Still of the Night

Na ponte de comando vazia, uma lâmpada de leitura quebrava a obscuridade que ali reinava a maior parte do tempo. Na ilha de luz formada pela lâmpada, a comandante Sonya Pajak concentrava-se em examinar imagens sucessivas numa tela de computador à sua frente. Para olhos destreinados, as imagens pareciam representar apenas um borrão cinzento pontilhado aqui e ali de pontos brancos dispostos de forma aparentemente aleatória. Ela moveu o dedo sobre a tela e outro borrão cinzento foi exibido. Pajak ergueu as sobrancelhas. A posição dos pontos brancos parecia haver sido sutilmente alterada em relação à imagem anterior. Piscou os olhos repetidamente, como que para afastar a possibilidade de uma ilusão de ótica, quando ouviu uma voz masculina que parecia vir de algum lugar próximo:

- Trabalhando até tarde?

Ela virou a cabeça, tentando determinar de onde partira a voz, mas só o viu quando ele começou a se mexer, saindo detrás de um console.

- Raoul? Você QUASE me assustou!

Raoul caminhou silenciosamente até os pés da comandante e sentou-se, iluminado em cheio pela luz branca que vinha da lâmpada de leitura. O pelo marfim com pintas douradas brilhava quase como pelúcia e os grandes olhos amarelos amendoados, agora reduzidos a fendas para compensar a luminosidade, cravaram-se nos olhos verdes dela.

- Estou atrapalhando?

- Sobe - respondeu Pajak, abrindo os braços num gesto acolhedor.

O biosint pulou para o colo dela e viu-se imediatamente abraçado e efusivamente beijado.

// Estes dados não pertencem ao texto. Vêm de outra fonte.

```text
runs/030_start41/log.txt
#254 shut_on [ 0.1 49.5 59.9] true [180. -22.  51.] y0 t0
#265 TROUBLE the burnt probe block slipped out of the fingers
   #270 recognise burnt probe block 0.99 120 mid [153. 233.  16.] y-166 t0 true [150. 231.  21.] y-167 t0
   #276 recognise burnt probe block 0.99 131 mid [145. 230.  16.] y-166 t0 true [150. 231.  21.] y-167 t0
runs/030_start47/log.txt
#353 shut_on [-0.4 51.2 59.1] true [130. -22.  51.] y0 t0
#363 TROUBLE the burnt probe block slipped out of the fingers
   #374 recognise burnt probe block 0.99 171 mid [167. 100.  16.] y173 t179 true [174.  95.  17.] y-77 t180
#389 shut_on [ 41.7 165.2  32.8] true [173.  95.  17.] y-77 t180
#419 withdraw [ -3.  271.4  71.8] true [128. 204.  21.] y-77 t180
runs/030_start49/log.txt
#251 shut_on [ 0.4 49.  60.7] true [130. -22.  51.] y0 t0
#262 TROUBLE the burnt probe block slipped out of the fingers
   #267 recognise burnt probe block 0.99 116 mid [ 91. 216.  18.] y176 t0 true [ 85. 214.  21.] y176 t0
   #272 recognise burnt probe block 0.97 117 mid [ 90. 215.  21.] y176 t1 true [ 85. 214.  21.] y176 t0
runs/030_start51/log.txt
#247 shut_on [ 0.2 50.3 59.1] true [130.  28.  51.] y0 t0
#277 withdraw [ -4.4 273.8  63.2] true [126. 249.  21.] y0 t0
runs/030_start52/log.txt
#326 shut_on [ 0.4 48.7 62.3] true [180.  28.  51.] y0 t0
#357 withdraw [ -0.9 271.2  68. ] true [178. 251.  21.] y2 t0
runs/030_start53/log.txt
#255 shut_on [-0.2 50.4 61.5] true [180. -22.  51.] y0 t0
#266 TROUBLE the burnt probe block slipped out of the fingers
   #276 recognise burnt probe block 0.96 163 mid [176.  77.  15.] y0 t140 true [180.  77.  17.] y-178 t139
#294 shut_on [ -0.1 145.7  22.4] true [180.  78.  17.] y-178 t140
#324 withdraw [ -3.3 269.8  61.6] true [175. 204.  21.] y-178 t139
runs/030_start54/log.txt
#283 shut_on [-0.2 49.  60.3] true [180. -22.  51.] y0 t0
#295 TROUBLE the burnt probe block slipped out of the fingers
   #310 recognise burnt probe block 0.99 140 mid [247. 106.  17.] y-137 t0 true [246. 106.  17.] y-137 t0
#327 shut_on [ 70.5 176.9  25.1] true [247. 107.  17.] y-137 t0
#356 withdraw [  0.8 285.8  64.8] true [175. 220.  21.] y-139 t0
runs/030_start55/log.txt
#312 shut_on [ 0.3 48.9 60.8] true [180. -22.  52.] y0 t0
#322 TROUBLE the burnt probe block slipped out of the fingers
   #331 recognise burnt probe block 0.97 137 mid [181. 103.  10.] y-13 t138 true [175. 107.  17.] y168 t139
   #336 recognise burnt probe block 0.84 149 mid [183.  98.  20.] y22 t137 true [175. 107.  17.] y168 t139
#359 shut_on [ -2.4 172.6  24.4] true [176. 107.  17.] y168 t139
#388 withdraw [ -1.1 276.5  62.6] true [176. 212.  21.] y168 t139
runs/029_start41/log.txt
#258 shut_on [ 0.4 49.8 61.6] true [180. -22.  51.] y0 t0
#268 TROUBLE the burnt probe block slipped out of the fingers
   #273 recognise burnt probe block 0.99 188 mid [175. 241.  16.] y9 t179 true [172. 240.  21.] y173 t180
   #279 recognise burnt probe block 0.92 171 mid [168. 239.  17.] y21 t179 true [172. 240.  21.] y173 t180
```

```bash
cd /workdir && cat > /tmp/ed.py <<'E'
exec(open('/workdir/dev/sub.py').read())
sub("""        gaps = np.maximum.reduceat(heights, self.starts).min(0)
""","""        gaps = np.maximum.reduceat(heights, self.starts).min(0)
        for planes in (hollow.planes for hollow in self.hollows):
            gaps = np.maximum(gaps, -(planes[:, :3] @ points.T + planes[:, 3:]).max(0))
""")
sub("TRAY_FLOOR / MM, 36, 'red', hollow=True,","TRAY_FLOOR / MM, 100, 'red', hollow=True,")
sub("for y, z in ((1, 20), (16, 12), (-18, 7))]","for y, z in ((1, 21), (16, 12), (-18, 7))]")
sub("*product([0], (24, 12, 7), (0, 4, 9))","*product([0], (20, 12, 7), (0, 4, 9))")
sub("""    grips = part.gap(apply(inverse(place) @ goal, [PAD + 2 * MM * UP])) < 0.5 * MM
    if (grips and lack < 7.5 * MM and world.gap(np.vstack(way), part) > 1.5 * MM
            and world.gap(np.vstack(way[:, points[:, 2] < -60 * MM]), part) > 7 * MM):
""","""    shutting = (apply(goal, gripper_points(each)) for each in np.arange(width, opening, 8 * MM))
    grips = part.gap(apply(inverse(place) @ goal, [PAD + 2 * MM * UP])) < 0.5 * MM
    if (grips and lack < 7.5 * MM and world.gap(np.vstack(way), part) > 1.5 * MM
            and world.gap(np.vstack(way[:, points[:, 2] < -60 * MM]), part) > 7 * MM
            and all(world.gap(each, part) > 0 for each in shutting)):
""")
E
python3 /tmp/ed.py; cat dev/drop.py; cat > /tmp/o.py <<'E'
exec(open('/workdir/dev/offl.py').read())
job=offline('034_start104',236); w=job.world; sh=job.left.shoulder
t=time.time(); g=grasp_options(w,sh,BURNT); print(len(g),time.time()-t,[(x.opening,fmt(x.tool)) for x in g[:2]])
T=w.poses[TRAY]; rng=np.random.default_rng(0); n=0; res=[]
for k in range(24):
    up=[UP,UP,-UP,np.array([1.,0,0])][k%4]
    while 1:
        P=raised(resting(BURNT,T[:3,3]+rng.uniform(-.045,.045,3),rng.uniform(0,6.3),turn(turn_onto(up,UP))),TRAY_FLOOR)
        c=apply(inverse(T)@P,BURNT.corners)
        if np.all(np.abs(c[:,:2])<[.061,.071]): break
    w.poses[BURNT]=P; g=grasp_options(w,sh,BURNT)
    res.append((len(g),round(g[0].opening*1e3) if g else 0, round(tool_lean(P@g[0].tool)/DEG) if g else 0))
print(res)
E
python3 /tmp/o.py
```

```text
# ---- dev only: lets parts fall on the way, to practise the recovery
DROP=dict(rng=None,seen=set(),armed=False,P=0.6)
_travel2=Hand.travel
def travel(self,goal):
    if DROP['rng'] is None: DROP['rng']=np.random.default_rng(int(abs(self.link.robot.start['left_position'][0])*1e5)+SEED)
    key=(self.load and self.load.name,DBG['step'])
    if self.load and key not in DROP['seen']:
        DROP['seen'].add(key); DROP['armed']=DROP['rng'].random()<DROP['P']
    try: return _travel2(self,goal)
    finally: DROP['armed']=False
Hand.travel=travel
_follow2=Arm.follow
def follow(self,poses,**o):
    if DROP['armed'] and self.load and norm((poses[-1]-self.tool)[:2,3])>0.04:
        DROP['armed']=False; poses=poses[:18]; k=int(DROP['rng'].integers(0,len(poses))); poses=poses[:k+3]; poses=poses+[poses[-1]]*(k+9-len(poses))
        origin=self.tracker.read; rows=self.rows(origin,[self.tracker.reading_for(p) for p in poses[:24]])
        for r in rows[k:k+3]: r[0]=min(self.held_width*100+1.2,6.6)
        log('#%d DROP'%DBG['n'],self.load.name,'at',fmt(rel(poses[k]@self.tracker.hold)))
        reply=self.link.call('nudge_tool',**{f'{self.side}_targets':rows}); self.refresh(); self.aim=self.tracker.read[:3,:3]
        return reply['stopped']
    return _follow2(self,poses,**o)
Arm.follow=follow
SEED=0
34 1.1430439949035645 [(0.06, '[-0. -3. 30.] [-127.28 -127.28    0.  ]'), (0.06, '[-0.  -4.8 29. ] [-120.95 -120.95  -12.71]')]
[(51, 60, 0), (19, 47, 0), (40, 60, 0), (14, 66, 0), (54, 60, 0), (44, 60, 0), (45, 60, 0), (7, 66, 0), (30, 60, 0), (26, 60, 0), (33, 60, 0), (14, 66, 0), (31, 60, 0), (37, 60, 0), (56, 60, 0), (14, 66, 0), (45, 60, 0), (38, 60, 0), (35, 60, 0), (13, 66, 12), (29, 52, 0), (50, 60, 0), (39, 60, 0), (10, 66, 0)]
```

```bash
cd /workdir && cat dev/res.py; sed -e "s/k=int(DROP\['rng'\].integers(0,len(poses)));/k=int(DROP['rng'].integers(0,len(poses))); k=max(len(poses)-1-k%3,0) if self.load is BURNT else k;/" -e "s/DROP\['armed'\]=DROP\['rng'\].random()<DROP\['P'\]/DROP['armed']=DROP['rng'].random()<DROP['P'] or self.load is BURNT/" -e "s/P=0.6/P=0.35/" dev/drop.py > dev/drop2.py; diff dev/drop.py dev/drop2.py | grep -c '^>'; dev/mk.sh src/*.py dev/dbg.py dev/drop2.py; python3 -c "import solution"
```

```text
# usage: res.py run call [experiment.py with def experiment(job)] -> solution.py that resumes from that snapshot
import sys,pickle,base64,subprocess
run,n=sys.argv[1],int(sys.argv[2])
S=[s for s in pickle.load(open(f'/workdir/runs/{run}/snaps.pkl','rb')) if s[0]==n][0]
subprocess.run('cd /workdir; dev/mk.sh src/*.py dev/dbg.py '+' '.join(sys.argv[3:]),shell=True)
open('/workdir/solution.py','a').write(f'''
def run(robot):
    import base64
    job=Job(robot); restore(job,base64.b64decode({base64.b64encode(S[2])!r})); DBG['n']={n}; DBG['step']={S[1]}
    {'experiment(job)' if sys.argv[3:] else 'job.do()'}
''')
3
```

Retribuiu lambendo o rosto da comandante e ronronando.

- Puxa, se eu soubesse que você andava tão carente teria vindo antes.

Pajak deu uma gargalhada.

- Às vezes eu juro que esqueço que você não é só um gato fofinho, Raoul!

- Eu não sou um gato. Sou um ocicat macho.

Pajak passou a mão entre as pernas traseiras dele.

- Macho, é? E onde estão as suas bolas?

- Ei, mais respeito com a minha dignidade de inteligência artificial! Eu não ando por aí passando a pata no seu traseiro!

O biosint desvencilhou-se dos braços dela e pulou para cima de um console onde sentou-se solenemente, a cauda peluda dando voltas preguiçosas no ar.

- Como então você resolveu fazer o Teste de Rorschach e descobriu um padrão?

- Não é um "Teste de Rorschach". - Corrigiu ela. - É uma análise das radiofrequências emitidas por Jezebel.

Raoul inclinou a cabeça como se quisesse encará-la de um novo ângulo.

- Então Kepler-186f agora tornou-se Jezebel?

Pajak fez um muxoxo.

- Segundo o... presidente Reagan... é como chamam o próprio planeta - disse ela cautelosamente.

- Reagan. AQUELE Reagan?

Pajak balançou a cabeça em negativa.

- Não, Raoul. AQUELE Reagan, bem o sabemos, está morto e enterrado há séculos.

- Computação gráfica, talvez?

Ela encolheu os ombros.

- Eu não descartaria a hipótese. Mas, a pergunta que me faço é: por que Reagan?

O biosint espreguiçou-se.

- Acho que sei a resposta.

- Devo perguntar? - Divertiu-se a comandante.

- Não, vou economizar-lhe o esforço - disse o biosint dando um pulo para o chão. E virando a cabeça para ela, acrescentou:

- Consegue imaginar um presidente menos rock'n'roll do que Ronald Reagan?

Antes que ela pudesse responder, Raoul desapareceu nas sombras da ponte de comando.